Présentation de l’éditeur :

Mai 68, un pavé lancé sur un CRS. La colère étudiante embrase Paris.

Seize ans plus tôt, neuf enfants, cobayes pour un programme ultra-secret, s’échappaient de l’Institut Heintelle. Ils ont grandi, développé leurs talents extraordinaires et vont tenter, dans le chaos qu’est devenue la capitale, de mener à bien leur propre révolution.

Dans ce nouveau monde où il est interdit d’interdire, est-il permis de tuer ?

Deuxième roman de Xavier Bruce, après Incarnations, La République des Enragés est une ode féroce et séduisante à la liberté, une uchronie politique et révoltée. Jouant avec les événements de Mai 68 qui ont façonné notre société, l’auteur donne à lire sa version du mythe où l’artiste apparaît comme unique salut et les arts comme de puissantes armes.

Mon avis : Cet ePub m’a été offert par les éditeurs à l’occasion du Challenge Francofou 2014. S’il n’était pas offert, j’en demanderai le remboursement.

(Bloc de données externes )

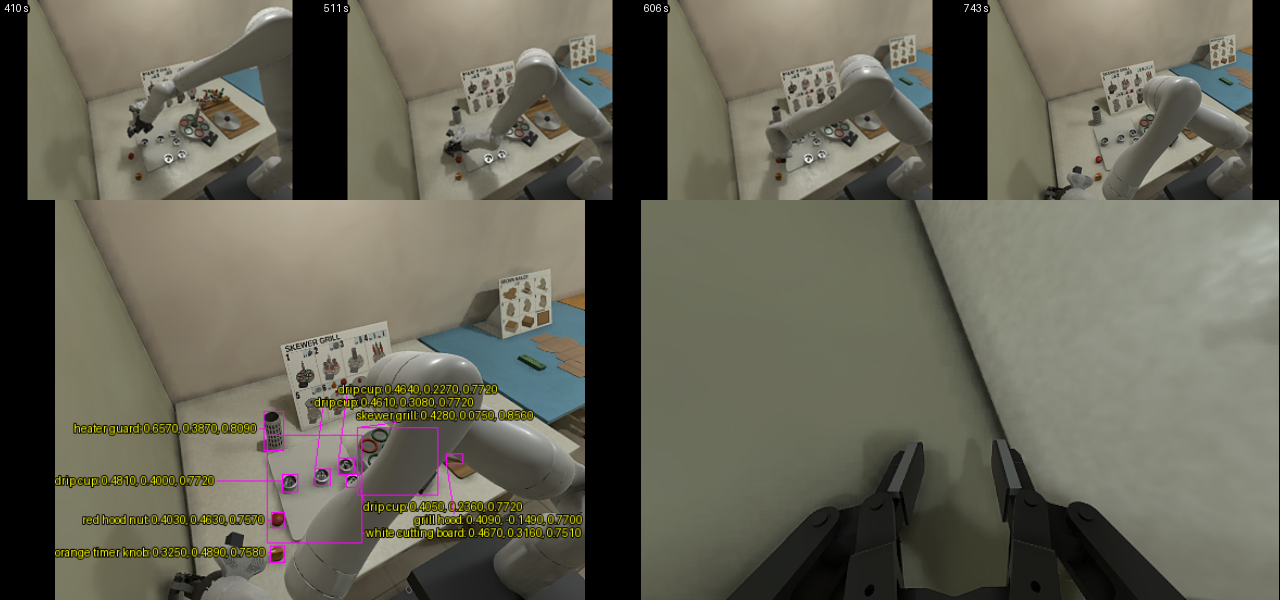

Et encore ! J’aurai téléchargé l’extrait et arrêter là les frais.

Déjà, la couverture est moche. Et la première page du roman vous donnera une meilleure idée des causes de l’abandon :

Entrer.
Voir.
Et constater l’étendue des dégâts, la réalité brutale de la catastrophe.
C’est aussi simple que ça. Mais Robert Vallemart hésite encore. Dans l’immédiat, c’est même la seule action dont il est capable : hésiter. Le corps paralysé, figé. Là, debout face à la porte du dortoir.
Il sait déjà ce qu’il va trouver derrière. Des lits vides, un lieu déserté. Avec encore, partout présentes, des traces de vie enfantine.
Les enfants.
Depuis trois ans, voici l’unique terme qu’il utilise pour parler d’eux. Par pure lâcheté. Parce qu’il n’a jamais pu se résoudre à les nommer pour ce qu’ils sont : d’adorables petits cobayes, des animaux de laboratoire dociles et disciplinés.
Parfaitement disciplinés.

Non. Je suis ordinairement très tolérant sur le style mais pas ça. C’est haché, saccadé. Bref, très désagréable. Alors Bonne route à Xavier Bruce mais il ne m’aura pas comme lecteur. J’ai d’autres choses bien mieux écrites à lire.

P.S. : Je sais j’aurais pu me contenter de publier une brève.